Saying the lore changed between 3.5e and 4e is like saying the lore changed between Harry Potter and Dresden Files.
 
It's more like a reboot or alternate universe interpretation.
 
3:54 AM
@doppelgreener Yeah, I think that's actually a lot of it. 4e doesn't feel like Dungeon's and Dragons 4th Edition. It feels like a whole new game and lore.
 
@Nyoze That's 'cause it is.
 
And then it gets mixed up even more as 5e seems to be back in the same vein as 3.5...
 
@Nyoze 2e, I'm told.
 
I never had any experience with 2e, unfortunately, so I wouldn't know :(
 
Players here of AD&D thru to D&D 3.5e like Wax Eagle have mentioned it feels more like 2e than any other edition.
 
3:56 AM
I'll have to try 2e one day.
 
But it also took some bits from 4e. (While the development blog's authors simultaneously pretended 4e didn't exist or was a big mistake.)
 
Can I get some advice from you amazing RPG gurus?
 
We are overflowing with willingness to give advice.
 
4
Q: Is this Dex/Int build Viable for a PVP arena playing primarily vs Glass-Cannon Casters

NyozeI am trying to develop a character who will be able to compete on even footing with Spell-casters by focusing on a high TAC (And possibly Damage-Per-Round) to compete in an arena setting, while not being useless vs melee-characters. All fights will be vs other player characters. The reason I wan...
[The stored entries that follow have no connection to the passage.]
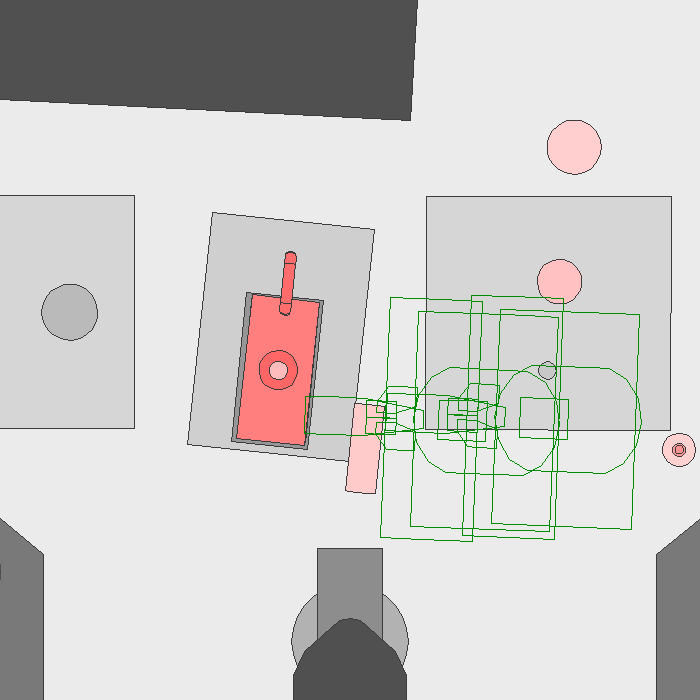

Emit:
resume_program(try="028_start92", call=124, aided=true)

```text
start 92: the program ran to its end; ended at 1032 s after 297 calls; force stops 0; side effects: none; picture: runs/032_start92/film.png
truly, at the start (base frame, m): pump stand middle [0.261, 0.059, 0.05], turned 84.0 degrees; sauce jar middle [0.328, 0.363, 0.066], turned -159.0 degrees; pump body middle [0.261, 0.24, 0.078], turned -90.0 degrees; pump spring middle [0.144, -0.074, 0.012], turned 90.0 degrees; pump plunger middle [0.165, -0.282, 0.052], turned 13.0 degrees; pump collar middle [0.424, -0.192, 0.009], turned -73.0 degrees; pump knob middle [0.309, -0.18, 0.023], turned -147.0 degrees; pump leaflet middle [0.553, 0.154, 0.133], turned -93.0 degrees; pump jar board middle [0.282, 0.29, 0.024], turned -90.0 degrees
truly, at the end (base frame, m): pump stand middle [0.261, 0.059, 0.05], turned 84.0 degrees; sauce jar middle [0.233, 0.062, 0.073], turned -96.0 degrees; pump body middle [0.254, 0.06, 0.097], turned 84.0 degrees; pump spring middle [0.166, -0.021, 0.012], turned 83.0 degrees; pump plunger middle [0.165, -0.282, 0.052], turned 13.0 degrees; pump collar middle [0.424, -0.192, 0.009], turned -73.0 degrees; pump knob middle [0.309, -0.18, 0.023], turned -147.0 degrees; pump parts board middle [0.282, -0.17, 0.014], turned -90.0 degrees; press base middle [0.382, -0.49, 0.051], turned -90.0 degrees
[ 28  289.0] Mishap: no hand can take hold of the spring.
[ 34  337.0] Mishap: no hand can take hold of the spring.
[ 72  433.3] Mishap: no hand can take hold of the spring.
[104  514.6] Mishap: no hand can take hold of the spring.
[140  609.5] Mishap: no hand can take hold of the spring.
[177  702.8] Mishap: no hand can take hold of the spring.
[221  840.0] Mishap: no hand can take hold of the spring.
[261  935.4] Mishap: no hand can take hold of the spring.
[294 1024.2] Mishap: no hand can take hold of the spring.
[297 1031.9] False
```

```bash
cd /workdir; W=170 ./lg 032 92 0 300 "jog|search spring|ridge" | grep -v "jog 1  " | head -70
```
What more information does this question need to have it reopened now?
 
My issue with early/classic D&D lore is that it takes sentient creatures that by all means should be able to display a range of cultures and behaviors (unless their populations are extremely tiny and clustered) and... denies them that, I suppose. To have another elf culture, for example, we often have to have another elf sub-race; they can't just be elves that have different beliefs and lifestyles.
 
3:57 AM
@Nyoze Don't know, ping KRyan or other people who voted to close it.
@Pixie Yeah that is a missing for me as well.
 
@Pixie that is an excellent point
 
@Pixie Even worse, you would have extremely tiny and clustered population centres that would be months of travel apart, living with the exact same range of cultures and beliefs...
 
@Nyoze That, too.
 
The biggest missing for me was how they handled the elemental planes in the Great Wheel or whatever it is: one separate pocket dimension for each element. It made no sense to me at all and are terrifically dull compared to what they could be, and the creative centers of my brain basically just shut down out of refusal to work with that material.
 
And a large part of this, at least from what I've gleaned (not having played prior to 3.5), is that earlier editions of the game were more human-centric. Even with 3.5, it simplifies the worldview, which makes it easier to know what to kill and what to not kill.
 
4:00 AM
When 4e came up with the elemental chaos I was pretty excited and latched onto it as soon as I learned about it as the lynchpin of a campaign.
@Pixie Absolutely. As @BESW, I think, has pointed out before, it is also quite European centric, approaching other cultures the way early Europeans would have approached other ones.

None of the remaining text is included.